Wise Elder

Dementia and Perpetual Delight

December, 2005

I help Mom these days with birthday and Christmas shopping for her grandkids, as she is not able to do it on her own.  I found the most adorable little nightgown and boa feather slippers for her 6-year-old granddaughter.  One of the things Mom can do well is to help wrap the gifts, even though this has to be carefully managed.  I’ve watched as she’d painstakingly wrap a gift, only to forget what was inside and unwrap the gift.  Then she would rewrap the gift, put the ribbon on, and once again, forget what was inside.  I’ve tried many things to help her out. I’d put a sticky note on the table saying what is inside to help her remember.  Left to her own devices she forgets all about the sticky note and unwraps and rewraps the gift repeatedly.

Although one can see sadness in this, she is not sad.  She just doesn’t remember.  I see that it’s not the circumstances that are necessarily sad, it’s the meaning we add. What I noticed in particular this holiday season is her enormous and seemingly endless capacity to experience delight.

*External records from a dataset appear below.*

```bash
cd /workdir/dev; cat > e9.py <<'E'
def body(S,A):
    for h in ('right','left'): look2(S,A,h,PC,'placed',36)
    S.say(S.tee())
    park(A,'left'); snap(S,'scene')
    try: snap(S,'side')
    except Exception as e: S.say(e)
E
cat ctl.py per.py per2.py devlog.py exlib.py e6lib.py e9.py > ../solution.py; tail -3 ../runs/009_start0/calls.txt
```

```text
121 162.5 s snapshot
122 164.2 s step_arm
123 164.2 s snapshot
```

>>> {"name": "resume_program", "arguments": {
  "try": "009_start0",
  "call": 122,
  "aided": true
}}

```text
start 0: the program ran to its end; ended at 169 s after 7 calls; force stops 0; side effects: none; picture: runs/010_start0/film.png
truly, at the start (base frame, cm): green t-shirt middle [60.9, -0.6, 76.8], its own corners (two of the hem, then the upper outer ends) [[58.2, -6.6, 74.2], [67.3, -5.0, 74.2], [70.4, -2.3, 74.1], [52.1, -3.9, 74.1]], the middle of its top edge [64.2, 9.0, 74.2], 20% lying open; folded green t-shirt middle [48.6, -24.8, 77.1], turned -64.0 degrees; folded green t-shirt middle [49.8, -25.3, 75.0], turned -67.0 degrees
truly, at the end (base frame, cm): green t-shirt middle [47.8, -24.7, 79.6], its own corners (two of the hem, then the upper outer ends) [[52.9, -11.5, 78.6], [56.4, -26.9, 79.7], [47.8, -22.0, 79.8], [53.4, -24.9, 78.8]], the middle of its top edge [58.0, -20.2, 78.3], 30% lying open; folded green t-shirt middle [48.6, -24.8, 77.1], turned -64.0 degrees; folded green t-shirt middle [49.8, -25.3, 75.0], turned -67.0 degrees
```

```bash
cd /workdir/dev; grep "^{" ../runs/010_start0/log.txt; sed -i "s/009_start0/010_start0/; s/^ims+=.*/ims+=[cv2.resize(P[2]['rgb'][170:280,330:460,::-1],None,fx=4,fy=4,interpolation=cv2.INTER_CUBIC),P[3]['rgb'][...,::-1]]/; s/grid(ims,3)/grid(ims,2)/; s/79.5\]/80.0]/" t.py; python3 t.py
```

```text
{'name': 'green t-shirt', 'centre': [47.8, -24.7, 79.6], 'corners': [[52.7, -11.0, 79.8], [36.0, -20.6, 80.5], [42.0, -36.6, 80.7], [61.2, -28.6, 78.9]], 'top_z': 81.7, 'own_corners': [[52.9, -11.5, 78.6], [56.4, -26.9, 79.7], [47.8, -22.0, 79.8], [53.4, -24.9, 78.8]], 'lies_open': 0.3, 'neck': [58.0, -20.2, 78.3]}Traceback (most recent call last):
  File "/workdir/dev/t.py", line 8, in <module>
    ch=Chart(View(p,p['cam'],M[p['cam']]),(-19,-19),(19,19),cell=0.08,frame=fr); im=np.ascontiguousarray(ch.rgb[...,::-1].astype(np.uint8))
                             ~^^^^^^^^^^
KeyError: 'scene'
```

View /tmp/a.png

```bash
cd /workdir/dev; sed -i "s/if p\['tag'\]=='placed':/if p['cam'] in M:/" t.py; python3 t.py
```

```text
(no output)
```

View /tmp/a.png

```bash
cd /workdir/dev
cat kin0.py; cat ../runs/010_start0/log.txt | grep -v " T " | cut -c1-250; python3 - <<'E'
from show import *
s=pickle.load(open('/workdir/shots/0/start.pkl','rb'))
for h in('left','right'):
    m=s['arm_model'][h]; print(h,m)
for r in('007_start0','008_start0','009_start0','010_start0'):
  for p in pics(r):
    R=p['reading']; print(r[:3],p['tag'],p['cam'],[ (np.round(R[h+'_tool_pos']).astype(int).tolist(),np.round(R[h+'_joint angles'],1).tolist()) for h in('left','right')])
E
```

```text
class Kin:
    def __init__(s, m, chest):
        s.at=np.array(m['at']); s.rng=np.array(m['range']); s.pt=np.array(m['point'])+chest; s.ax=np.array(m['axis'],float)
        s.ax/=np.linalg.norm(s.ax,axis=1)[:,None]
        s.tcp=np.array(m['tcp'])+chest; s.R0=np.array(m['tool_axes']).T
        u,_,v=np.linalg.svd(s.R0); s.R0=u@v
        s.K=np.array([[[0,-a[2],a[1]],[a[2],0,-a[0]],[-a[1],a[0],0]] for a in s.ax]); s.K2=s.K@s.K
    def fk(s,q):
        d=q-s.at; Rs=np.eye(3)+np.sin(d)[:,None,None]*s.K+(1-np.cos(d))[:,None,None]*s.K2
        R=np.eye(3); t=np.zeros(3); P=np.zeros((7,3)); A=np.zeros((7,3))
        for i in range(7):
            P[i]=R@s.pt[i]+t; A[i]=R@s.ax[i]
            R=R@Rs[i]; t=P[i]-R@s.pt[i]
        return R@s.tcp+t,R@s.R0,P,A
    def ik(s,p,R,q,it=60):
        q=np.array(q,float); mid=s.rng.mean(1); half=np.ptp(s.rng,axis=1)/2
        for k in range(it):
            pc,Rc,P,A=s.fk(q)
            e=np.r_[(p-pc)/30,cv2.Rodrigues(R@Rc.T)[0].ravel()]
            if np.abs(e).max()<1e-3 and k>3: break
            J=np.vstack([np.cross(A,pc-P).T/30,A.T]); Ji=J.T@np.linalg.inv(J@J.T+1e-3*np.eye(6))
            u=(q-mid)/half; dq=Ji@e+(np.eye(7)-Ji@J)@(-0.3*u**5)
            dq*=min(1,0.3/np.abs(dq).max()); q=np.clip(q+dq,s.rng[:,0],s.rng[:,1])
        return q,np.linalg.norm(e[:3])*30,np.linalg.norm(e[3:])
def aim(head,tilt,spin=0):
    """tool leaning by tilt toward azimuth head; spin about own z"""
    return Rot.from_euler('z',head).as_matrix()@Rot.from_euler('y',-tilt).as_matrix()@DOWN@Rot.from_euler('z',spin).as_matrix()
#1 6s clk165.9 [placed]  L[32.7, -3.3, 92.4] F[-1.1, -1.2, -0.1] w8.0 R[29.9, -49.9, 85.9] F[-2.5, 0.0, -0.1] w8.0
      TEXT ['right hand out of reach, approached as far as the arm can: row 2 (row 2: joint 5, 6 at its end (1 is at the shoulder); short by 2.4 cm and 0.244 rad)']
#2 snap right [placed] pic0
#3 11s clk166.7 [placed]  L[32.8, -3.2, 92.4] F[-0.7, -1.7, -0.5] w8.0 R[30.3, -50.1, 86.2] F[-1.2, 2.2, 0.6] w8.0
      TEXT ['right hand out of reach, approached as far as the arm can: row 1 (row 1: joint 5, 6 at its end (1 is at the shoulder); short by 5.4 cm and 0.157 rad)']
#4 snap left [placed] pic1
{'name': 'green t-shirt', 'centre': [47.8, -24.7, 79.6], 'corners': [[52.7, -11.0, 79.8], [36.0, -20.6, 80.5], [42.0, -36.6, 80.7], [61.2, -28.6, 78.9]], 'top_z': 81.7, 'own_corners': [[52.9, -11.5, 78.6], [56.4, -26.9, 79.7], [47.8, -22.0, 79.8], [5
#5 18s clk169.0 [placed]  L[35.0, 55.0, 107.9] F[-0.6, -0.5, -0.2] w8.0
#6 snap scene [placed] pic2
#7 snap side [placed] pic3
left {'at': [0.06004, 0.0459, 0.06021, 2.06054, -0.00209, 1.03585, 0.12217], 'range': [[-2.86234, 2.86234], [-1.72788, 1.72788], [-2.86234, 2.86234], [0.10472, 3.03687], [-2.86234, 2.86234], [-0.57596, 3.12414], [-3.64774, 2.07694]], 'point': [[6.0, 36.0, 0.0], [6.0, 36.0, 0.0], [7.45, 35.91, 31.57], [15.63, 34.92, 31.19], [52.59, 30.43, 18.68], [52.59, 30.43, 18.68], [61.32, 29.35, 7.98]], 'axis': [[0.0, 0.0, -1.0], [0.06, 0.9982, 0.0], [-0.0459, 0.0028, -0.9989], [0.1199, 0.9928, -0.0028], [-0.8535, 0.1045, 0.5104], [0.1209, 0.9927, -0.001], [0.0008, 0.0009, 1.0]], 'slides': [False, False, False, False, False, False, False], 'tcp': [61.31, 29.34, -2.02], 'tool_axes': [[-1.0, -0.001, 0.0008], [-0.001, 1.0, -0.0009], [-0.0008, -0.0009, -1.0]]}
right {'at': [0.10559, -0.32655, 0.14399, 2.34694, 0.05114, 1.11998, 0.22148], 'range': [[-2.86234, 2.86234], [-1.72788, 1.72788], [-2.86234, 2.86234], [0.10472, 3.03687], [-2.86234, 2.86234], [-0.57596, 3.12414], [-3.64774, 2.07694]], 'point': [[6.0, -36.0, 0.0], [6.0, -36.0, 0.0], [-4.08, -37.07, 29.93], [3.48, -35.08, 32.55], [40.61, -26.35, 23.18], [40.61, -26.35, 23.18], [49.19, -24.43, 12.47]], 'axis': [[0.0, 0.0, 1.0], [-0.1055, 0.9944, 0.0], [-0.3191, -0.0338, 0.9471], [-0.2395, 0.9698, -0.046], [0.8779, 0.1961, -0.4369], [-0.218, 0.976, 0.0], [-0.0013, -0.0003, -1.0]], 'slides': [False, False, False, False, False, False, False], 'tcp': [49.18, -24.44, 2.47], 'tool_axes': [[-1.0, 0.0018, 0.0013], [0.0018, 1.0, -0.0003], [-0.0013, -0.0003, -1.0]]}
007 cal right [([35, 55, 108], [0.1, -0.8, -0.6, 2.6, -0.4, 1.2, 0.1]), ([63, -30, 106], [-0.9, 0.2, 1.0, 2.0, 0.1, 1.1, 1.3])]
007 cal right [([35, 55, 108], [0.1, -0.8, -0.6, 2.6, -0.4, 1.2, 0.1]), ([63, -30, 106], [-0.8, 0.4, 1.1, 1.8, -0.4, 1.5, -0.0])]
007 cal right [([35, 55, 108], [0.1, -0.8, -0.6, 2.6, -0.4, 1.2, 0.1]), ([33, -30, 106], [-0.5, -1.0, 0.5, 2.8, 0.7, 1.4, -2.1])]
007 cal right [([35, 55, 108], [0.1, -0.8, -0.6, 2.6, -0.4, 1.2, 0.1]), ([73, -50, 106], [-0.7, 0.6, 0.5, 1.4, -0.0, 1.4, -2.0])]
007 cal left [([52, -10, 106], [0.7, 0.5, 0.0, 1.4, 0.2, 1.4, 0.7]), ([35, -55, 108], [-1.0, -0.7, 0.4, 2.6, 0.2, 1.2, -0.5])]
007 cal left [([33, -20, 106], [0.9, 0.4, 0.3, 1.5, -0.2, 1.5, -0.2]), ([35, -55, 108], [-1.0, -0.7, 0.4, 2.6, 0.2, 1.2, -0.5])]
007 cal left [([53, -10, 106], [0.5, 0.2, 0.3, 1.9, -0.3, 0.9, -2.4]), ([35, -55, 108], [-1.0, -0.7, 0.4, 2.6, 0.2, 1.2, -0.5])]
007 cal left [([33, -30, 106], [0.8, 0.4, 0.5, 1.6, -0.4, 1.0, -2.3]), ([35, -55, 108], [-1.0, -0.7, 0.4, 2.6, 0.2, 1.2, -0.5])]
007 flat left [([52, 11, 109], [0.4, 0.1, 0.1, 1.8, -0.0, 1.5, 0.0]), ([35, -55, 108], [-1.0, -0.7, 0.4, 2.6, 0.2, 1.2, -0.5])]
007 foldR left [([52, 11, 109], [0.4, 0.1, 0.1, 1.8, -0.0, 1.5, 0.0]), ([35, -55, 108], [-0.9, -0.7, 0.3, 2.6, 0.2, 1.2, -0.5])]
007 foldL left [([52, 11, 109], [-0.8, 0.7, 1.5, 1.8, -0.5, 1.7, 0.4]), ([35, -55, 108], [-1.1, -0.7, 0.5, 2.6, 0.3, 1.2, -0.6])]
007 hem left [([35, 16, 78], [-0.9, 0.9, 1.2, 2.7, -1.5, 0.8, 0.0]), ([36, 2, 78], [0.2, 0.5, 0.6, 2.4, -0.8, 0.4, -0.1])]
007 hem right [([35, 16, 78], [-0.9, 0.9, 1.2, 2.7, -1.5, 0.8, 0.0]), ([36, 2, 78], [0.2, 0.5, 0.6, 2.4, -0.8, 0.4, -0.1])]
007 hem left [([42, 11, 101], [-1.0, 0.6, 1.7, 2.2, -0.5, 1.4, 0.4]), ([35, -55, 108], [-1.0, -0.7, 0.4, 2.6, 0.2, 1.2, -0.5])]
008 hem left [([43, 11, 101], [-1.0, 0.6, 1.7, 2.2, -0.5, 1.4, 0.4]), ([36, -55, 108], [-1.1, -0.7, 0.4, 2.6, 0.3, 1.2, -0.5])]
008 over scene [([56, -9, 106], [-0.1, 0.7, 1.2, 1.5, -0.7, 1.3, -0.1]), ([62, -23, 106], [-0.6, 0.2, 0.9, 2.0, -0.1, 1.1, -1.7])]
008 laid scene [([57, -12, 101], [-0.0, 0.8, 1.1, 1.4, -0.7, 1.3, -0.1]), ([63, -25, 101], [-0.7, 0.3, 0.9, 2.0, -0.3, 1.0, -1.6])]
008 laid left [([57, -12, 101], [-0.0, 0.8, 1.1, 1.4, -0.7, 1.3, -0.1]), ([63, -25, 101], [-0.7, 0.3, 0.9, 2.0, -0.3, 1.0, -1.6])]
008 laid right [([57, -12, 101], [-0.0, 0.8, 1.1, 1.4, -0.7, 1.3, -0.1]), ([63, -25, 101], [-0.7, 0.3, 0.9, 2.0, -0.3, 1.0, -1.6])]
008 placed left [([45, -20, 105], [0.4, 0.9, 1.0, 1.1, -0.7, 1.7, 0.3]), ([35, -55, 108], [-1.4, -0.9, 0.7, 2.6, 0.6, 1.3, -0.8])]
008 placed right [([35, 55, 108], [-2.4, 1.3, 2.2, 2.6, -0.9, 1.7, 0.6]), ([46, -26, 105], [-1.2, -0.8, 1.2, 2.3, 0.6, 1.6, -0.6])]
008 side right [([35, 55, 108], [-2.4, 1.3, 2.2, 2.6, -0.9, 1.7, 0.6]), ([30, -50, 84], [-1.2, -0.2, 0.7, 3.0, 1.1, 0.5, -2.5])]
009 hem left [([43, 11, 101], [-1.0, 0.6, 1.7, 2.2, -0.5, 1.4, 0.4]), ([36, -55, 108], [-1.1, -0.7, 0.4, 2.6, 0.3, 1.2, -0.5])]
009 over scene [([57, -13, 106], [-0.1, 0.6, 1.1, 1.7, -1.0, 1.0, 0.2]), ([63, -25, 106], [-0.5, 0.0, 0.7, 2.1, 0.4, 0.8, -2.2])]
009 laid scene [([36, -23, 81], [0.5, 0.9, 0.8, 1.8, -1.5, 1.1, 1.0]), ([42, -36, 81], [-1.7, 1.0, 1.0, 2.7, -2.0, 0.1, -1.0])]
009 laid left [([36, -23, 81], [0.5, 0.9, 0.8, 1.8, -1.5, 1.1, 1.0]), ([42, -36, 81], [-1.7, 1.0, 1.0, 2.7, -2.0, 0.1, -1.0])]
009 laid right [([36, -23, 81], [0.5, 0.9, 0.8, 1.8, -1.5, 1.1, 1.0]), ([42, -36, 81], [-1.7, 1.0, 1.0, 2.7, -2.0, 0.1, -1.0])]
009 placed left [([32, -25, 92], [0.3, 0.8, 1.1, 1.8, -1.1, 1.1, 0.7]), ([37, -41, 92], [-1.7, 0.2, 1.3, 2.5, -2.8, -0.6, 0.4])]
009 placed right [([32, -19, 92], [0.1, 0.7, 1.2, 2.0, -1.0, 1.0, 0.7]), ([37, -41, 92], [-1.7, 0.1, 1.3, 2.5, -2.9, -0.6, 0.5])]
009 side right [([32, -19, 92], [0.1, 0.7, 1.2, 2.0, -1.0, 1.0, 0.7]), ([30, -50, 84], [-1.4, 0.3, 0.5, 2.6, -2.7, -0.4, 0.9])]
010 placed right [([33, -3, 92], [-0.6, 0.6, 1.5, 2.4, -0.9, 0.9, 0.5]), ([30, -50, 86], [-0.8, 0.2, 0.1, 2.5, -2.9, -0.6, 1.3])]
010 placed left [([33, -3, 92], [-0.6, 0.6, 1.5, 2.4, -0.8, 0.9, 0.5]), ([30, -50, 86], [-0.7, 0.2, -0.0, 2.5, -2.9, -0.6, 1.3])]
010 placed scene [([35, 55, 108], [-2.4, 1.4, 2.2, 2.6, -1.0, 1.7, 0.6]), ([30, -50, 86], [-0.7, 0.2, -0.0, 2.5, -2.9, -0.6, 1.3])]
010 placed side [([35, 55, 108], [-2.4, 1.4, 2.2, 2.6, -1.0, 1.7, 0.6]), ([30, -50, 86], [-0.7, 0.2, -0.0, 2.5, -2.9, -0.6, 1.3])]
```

The first time I held up the little nightgown and boa slippers she was so tickled.  She held them and admired them and talked of how much her granddaughter would love them.  A few minutes later she found the nightgown and slippers on the table again.  She held them up and found just as much delight as the first time she had seen them.  This happened a few more times before the gift was wrapped and I saw that it can be seen as a blessing of dementia to have an endless capacity for delight.  How bad can that be?  You and I would be delighted the first time, less so the second time, and have a tough time generating too much enthusiasm the 4th or 5th time we saw the same thing.  Mom’s capacity to experience delight was a joy to see.

Perpetual delight.  What a lovely concept and what a blessing! Rather than be sad about her inability to remember, I can enjoy her enchantment over and over.  In my Mom’s world she is just fine and it looks to me as though perpetual delight is among the blessings of dementia.